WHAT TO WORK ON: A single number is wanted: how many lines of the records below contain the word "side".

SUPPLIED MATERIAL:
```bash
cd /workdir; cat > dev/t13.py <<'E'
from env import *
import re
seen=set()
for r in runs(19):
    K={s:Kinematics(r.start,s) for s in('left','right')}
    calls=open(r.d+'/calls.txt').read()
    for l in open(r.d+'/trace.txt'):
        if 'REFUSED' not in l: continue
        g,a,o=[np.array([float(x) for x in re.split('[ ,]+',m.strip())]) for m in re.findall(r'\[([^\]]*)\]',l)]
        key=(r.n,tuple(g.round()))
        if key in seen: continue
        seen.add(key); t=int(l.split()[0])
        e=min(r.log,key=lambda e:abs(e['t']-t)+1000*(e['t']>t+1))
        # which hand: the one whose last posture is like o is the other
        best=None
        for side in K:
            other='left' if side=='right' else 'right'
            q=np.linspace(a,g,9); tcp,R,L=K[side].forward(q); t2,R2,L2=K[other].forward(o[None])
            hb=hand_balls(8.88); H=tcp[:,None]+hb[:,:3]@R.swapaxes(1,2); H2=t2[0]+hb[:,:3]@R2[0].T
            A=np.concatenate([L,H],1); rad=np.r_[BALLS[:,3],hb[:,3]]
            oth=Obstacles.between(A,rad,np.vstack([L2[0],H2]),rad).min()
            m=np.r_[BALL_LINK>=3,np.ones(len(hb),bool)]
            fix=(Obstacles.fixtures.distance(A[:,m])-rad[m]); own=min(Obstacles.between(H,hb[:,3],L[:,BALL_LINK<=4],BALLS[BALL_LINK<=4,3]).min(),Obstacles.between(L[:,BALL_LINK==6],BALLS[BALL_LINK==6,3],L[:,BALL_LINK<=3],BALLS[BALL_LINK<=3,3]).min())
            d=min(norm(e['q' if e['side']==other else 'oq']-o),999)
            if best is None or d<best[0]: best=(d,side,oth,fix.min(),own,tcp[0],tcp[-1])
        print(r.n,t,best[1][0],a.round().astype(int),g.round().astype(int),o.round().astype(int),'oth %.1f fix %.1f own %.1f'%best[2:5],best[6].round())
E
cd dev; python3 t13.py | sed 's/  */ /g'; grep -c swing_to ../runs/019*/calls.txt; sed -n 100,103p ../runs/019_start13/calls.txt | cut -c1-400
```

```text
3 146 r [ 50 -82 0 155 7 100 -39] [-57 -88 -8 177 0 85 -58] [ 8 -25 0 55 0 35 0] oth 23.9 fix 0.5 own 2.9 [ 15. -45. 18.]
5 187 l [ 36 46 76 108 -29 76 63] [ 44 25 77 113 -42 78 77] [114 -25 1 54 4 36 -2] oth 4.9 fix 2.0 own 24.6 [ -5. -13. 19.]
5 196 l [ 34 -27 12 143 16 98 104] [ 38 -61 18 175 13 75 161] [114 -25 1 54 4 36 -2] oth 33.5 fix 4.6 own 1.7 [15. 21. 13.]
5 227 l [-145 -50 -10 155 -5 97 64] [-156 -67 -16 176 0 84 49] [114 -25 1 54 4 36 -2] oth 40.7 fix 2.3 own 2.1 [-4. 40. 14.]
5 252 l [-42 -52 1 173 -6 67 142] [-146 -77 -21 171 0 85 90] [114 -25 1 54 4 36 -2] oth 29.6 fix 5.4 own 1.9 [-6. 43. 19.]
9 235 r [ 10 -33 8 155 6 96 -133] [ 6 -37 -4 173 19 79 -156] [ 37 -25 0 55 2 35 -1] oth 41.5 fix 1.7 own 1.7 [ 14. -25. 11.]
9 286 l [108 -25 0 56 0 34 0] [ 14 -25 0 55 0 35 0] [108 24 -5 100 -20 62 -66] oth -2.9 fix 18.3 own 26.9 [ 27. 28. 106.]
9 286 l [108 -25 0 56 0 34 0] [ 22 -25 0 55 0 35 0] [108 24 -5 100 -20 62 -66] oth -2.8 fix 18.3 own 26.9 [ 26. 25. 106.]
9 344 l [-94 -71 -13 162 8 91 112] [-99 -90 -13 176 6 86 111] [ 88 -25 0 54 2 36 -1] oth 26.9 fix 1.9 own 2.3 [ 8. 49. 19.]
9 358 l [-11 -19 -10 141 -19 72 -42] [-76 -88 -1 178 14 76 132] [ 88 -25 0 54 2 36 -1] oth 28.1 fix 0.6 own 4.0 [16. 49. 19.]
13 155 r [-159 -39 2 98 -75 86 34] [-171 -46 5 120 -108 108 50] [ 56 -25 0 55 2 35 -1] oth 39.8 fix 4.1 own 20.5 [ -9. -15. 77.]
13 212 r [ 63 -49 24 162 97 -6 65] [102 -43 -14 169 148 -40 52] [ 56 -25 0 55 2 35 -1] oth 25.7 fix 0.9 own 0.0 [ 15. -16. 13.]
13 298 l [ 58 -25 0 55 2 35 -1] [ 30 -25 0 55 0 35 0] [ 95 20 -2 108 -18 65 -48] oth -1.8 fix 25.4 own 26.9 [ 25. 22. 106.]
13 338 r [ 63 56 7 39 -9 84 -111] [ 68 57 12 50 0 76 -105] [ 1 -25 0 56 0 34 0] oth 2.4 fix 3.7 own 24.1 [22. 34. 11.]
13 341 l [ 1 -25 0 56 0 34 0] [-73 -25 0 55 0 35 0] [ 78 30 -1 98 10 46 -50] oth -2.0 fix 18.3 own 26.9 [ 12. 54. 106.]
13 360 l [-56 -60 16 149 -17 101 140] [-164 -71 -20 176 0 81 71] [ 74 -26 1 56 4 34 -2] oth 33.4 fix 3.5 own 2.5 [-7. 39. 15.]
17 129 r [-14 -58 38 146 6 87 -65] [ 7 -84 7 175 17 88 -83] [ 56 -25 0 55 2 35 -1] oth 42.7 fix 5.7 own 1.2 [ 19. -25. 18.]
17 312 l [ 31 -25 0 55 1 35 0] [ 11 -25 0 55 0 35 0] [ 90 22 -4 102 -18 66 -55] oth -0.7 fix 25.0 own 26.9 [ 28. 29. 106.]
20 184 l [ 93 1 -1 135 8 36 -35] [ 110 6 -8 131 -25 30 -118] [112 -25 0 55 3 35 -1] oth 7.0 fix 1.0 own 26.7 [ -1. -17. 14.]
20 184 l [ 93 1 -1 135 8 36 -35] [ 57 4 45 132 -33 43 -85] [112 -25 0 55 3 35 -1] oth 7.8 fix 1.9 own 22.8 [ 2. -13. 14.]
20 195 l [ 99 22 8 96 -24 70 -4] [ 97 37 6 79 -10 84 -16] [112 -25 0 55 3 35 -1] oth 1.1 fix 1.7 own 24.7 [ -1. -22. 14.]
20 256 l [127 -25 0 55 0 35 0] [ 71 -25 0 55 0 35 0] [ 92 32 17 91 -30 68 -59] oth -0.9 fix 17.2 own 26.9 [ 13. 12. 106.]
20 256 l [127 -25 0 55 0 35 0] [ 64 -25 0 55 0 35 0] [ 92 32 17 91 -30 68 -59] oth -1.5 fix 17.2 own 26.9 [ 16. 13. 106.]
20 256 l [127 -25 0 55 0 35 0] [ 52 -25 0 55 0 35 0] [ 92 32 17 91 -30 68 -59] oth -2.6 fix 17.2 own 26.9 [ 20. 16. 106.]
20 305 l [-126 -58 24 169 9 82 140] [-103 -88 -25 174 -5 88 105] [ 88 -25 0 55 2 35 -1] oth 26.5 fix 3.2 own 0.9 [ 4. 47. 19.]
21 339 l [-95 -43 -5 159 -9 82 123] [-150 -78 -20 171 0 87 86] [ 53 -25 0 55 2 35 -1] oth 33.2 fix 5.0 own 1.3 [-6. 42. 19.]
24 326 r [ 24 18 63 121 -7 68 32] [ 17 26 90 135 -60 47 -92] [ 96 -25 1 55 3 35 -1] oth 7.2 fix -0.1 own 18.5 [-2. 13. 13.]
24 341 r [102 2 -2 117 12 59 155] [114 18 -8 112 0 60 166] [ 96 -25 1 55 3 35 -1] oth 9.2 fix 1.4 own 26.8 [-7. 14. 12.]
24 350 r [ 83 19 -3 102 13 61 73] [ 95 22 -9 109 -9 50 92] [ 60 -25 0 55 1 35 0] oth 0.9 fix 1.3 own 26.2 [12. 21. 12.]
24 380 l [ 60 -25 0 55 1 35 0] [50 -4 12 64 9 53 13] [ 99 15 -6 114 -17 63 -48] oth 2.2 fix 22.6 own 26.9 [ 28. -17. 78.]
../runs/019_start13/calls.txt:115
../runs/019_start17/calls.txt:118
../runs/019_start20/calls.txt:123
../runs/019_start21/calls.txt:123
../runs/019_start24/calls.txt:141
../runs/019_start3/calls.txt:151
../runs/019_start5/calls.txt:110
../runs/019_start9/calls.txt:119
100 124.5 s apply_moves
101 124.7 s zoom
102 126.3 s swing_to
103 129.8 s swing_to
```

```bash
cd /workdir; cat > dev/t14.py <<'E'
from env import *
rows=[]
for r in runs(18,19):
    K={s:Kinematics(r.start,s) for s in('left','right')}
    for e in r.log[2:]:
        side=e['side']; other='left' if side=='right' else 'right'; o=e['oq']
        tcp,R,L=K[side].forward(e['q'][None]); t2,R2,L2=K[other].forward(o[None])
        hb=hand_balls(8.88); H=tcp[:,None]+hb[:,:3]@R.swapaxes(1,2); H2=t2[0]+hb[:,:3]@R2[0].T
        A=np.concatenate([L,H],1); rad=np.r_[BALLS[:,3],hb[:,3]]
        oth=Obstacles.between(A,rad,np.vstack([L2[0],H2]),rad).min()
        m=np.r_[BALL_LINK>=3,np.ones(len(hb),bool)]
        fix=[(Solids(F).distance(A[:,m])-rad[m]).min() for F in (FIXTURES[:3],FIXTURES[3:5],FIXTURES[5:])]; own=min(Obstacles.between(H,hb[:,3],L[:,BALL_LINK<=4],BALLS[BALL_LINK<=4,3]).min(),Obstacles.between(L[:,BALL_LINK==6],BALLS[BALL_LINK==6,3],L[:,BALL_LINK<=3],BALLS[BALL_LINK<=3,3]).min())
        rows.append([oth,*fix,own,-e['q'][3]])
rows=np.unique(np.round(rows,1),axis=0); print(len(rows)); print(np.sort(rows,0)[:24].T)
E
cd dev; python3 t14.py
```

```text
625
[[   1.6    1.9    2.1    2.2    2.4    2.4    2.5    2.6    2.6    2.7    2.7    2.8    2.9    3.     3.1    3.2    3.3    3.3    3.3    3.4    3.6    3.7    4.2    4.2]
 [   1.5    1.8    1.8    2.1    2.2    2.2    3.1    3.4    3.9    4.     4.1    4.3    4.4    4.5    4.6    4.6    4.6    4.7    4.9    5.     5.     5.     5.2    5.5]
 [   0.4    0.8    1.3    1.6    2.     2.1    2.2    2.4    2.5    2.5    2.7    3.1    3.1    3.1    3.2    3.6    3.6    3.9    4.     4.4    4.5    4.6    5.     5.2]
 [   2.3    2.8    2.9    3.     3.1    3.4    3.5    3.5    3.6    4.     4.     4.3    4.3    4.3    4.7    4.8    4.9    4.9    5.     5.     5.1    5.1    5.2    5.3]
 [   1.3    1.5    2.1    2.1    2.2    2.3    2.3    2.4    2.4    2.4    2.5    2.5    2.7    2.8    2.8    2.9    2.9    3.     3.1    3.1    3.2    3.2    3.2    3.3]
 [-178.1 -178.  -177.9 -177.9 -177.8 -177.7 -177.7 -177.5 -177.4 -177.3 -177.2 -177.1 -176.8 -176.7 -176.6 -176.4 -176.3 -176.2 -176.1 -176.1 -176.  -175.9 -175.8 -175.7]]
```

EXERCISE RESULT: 7